An unresolved line is observed at about 4.3 $\mu $m peaking at 57 $\pm$ 10 mJy. The linewidth is 0.04 $\mu $m, consistent with the instrumental response and corresponding to $\sim$2500 km s-1. Note that the measured line flux might be underestimated because the ISOPHOT-S pixels are separated by small gaps, and a narrow line might falls into a gap.
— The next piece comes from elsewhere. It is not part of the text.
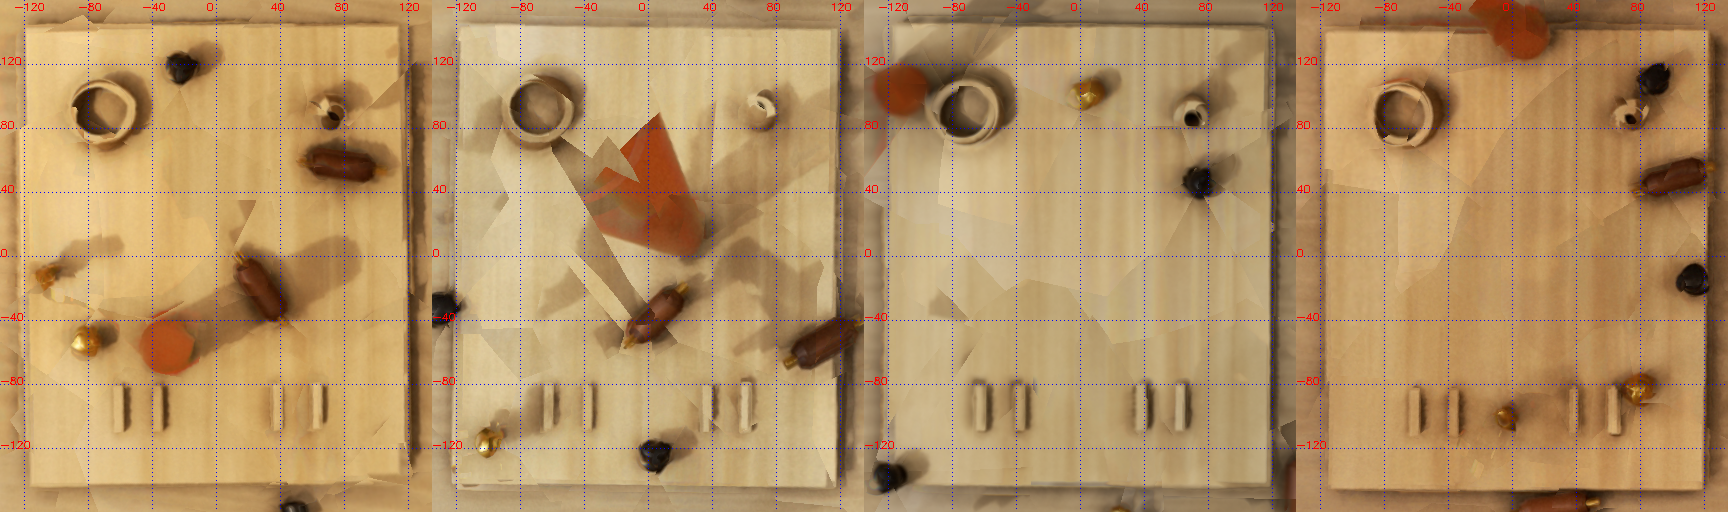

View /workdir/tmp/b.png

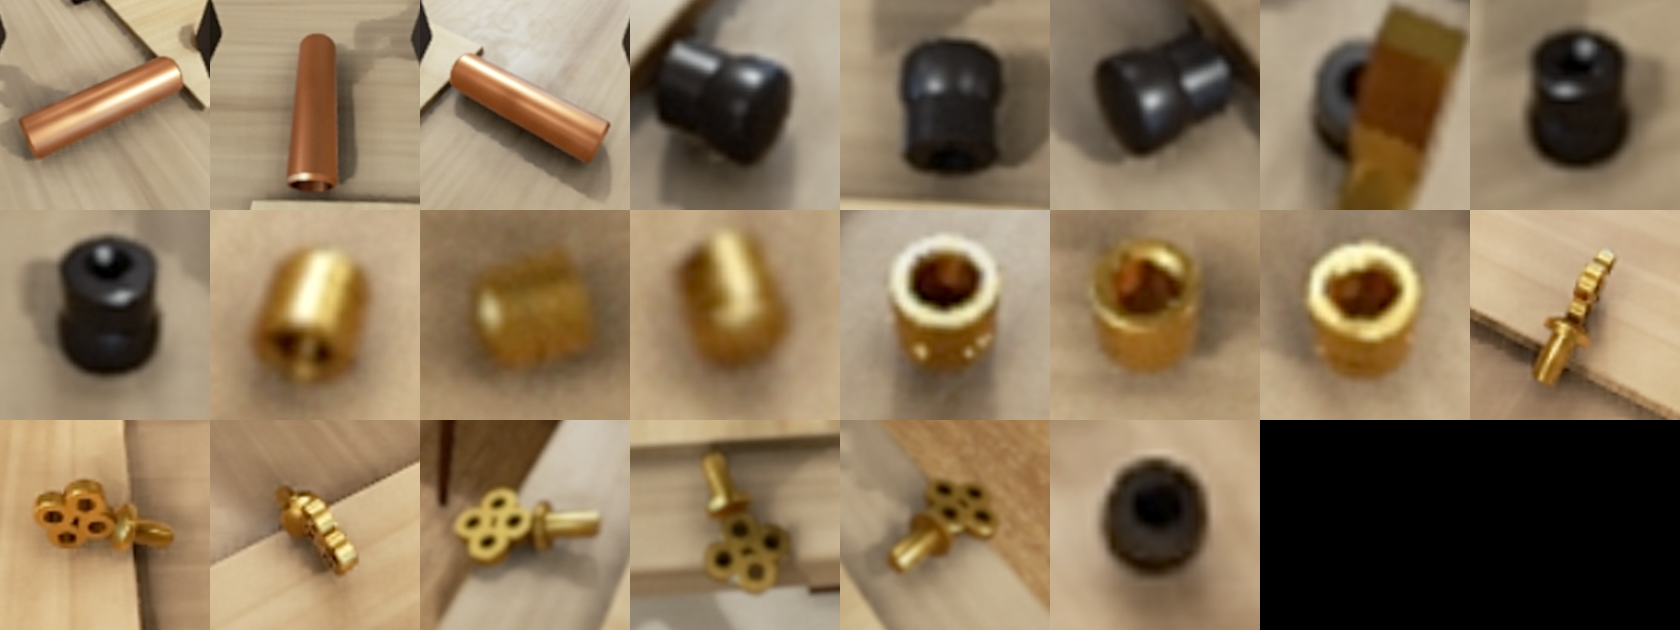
2.3 ISOPHOT-P data analysis and results

The data reduction in the multi-filter mode was performed using the Phot Interactive Analysis (Gabriel et al. 1997) software. After corrections for non-linearities of the integration ramps, the signal was transformed to a standard reset interval. Then an orbital dependent dark current was subtracted and cosmic ray hits were removed. In case the signal did not fully stabilize during the measurement time due to the detector transients, only the last part of the data stream was used. The derived flux densities were corrected for the finite size of the aperture by using the standard correction values as stated in the ISOPHOT Observer's Manual (Klaas et al. 1994). The flux detected at 3.6 $\mu $m (bandwidth 1 $\mu $m) in the 10'' diameter aperture is 8.1 $\pm$ 3.3 mJy at a confidence level of 2.4 $\sigma$. No detection above the galactic noise was obtained at 10, 25 and 60 $\mu $m with 23'', 52'' and 99'' diameter aperture, respectively.

2.4 ISOCAM data reduction and results

The LW10 filter centered at 11.5 $\mu $m was used with the highest spatial resolution of $1.5''\times1.5''$ per pixel. The ISOCAM data were reduced with the Cam Interactive Analysis software (CIA[*]) version 3.0, following the standard processing outlined in Starck et al. (1999). First a dark correction was applied, then a de-glitching to remove cosmic ray hits, followed by a transient correction to take into account memory effects, using the inversion algorithm of Abergel et al. (1996), and a flat-field correction. Then individual images were combined into the final raster map, whose pixel values were converted into milli-Jansky flux densities. No colour correction was applied. A point source is clearly visible at the Cygnus X-3 position on the ISOCAM map at 11.5 $\mu $m. The measured flux is $7.0\pm2.0$ mJy above a uniform background at a level of about 1.2 mJy, in good agreement with our ISOPHOT result. This flux is lower than the $15.2\pm1.6$ mJy (at 11.5 $\mu $m) measured by Ogley et al. (2001), on the same day, using ISOCAM/LW10 with a $6''\times 6''$ aperture.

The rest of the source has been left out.